The spy saga that ripped through Formula One last year was bound to rear its ugly head at some point today, but McLaren spoke confidently about the legitimacy of their car, and to also warn others that the distractions of the past six months haven’t taken anything away from the development of the MP4-23. In all honesty, the issues that embroiled the team must have hurt some of the work on the teams 2008 campaign, but being such a large and organised team, I doubt it will have any affect on the upcoming season. And of course, further recriminations will not happen following McLaren’s unreserved apology to everyone.
I would like to say that it has made no impact, but the reality is a whole variety of things stray into the time of the engineering and management team. We were fighting to win a championship last year, ourselves and Ferrari.
In the last third of the season we were putting a lot more work and development into it to compete for that championship, so I am sure that we both were slightly distracted from developing this year’s car. However I think it is maybe a testament to the determination to both those organizations that we are out launching the cars early.

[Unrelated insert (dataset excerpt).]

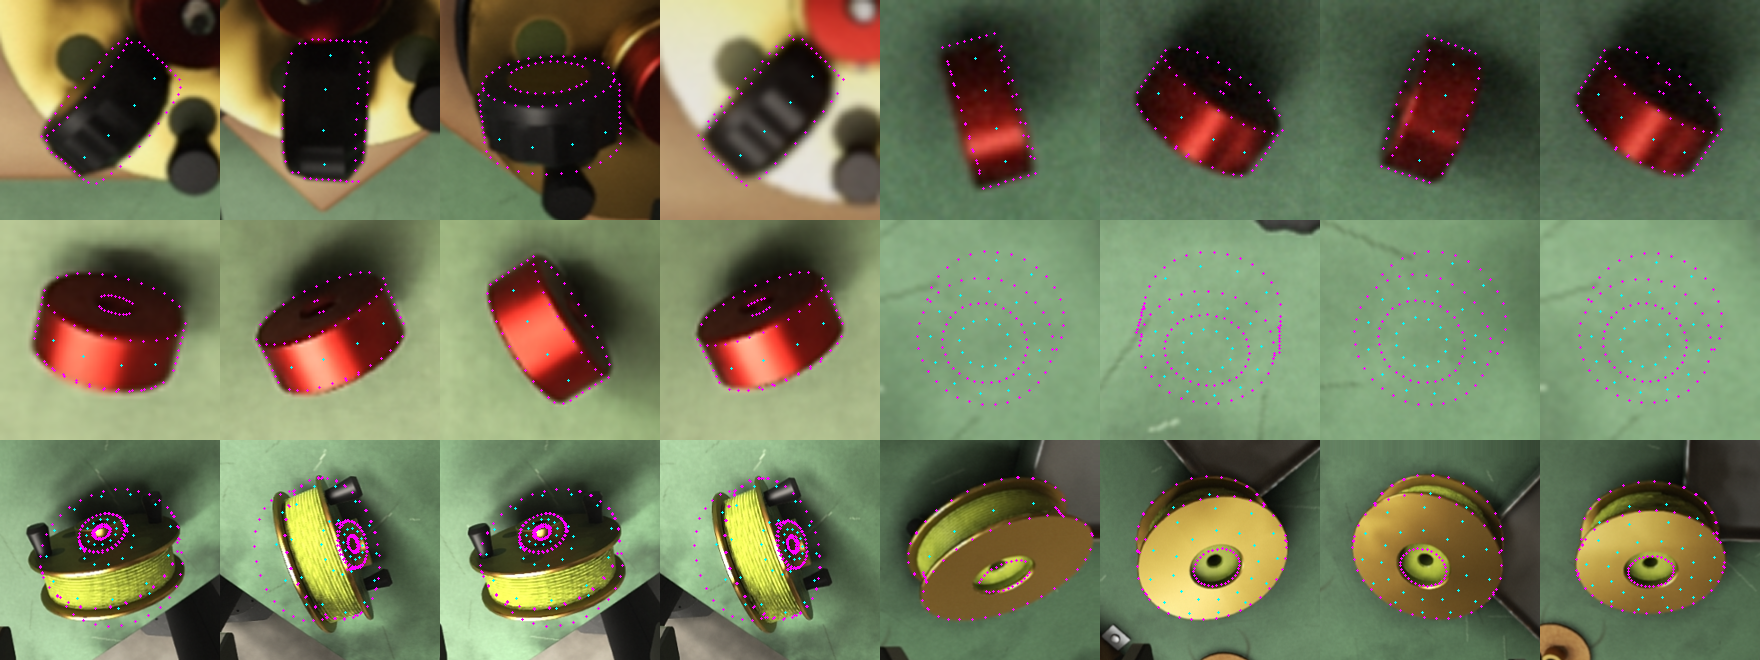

The car that is being launched downstairs, as I think is the case with our competitor, will not necessarily look the same in Australia. Ours certainly won’t look the same. We will evolve and develop the car between now and the beginning of the season. It has a lot of performance left in it. Martin Whitmarsh.
McLaren voluntarily stopped developing certain systems on the car as the spy saga came to a close late last year, but Whitmarsh has stated that this won’t change the approach of the season for the team and the car will still be competitive.
We did not want there to be any ambiguity or question during the course of this year that any of our programme had been influenced by the events of last year. But we of course are happy that there is no influence on the development of last year’s car or this year’s car.
But we accept that it would be useful for us and for this sport to live without any of those questions or challenges. So we came up with those three areas. We do not believe that we are handicapped by that. We are in there with equal opportunity with the other teams to hopefully develop a competitive car, and to compete and win races.
So clearly there are a lot of areas, a lot of tools on the car to address various handling issues. And despite the regulation changes that take away some of the electronic aids, but nonetheless we are confident that we can develop the car to give our drivers the ability to win races. Martin Whitmarsh.
It sounds like a frank statement from McLaren, but I must admit to taking the Woking team’s words with a grain of salt following the debacle of last year. Hopefully though, McLaren can be competitive and challenge Ferrari. The season is slowly shaping up to be a great year of racing with many unknowns centred around BMW and Renault. And the final unknown centres around where Ron spent his Christmas? He looks very tanned in the above photo!